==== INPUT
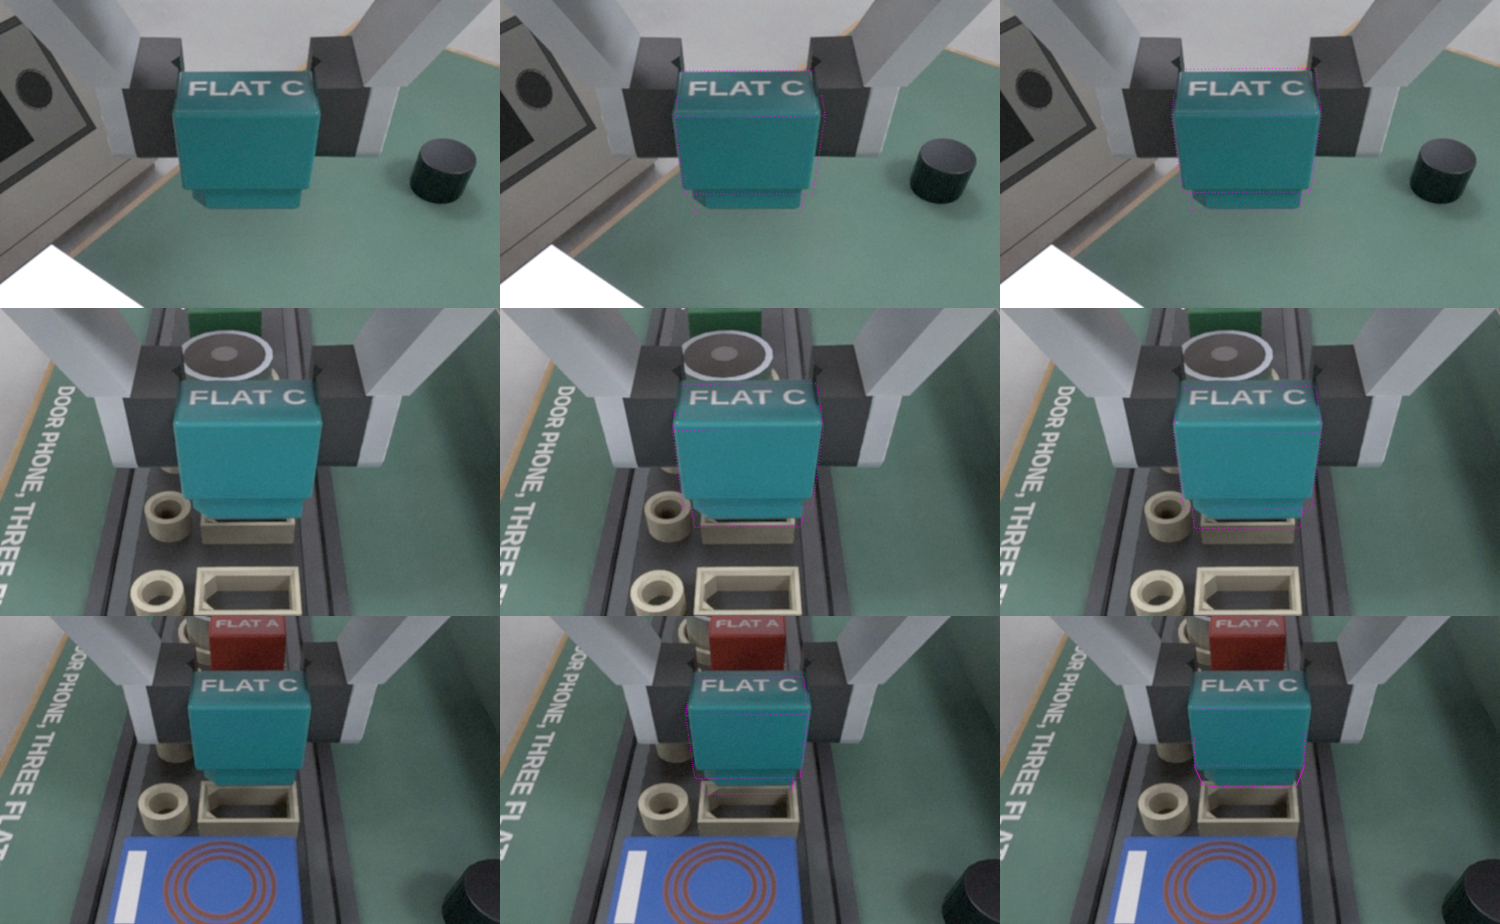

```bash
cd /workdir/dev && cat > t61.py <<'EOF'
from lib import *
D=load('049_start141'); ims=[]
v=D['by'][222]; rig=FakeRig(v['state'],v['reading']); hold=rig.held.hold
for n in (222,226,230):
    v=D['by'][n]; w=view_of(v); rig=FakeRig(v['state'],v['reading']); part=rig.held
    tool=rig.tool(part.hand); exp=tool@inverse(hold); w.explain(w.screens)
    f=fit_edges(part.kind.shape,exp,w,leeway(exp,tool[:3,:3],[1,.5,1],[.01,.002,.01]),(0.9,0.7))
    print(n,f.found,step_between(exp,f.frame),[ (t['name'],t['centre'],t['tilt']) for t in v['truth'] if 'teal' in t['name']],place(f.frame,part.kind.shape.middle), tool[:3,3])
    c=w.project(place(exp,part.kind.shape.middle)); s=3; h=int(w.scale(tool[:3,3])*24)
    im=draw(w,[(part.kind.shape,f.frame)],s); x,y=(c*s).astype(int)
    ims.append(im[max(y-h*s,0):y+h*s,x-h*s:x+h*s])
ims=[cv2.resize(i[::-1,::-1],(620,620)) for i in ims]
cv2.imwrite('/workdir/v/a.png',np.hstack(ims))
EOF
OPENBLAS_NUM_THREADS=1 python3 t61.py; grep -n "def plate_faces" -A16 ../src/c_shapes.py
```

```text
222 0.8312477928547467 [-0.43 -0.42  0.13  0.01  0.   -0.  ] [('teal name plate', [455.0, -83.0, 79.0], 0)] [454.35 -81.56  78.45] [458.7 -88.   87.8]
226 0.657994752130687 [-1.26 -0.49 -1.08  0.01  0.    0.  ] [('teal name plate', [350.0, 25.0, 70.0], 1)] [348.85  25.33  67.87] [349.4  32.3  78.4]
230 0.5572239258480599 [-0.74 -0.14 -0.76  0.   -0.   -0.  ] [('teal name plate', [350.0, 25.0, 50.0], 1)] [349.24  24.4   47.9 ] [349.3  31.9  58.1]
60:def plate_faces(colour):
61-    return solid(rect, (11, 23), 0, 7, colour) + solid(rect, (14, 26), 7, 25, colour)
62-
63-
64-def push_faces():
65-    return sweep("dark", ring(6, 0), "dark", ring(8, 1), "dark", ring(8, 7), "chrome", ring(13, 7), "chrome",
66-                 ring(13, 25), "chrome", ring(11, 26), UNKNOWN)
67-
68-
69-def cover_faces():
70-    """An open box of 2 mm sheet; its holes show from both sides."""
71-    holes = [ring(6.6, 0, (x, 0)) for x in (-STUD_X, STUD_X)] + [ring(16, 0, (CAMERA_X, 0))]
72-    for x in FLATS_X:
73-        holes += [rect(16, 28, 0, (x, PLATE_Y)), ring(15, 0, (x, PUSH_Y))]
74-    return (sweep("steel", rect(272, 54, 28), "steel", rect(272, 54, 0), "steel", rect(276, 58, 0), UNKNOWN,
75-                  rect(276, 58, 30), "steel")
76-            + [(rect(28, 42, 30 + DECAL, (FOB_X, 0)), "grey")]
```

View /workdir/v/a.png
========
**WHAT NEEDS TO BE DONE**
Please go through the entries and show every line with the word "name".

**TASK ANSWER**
    print(n,f.found,step_between(exp,f.frame),[ (t['name'],t['centre'],t['tilt']) for t in v['truth'] if 'teal' in t['name']],place(f.frame,part.kind.shape.middle), tool[:3,3])
222 0.8312477928547467 [-0.43 -0.42  0.13  0.01  0.   -0.  ] [('teal name plate', [455.0, -83.0, 79.0], 0)] [454.35 -81.56  78.45] [458.7 -88.   87.8]
226 0.657994752130687 [-1.26 -0.49 -1.08  0.01  0.    0.  ] [('teal name plate', [350.0, 25.0, 70.0], 1)] [348.85  25.33  67.87] [349.4  32.3  78.4]
230 0.5572239258480599 [-0.74 -0.14 -0.76  0.   -0.   -0.  ] [('teal name plate', [350.0, 25.0, 50.0], 1)] [349.24  24.4   47.9 ] [349.3  31.9  58.1]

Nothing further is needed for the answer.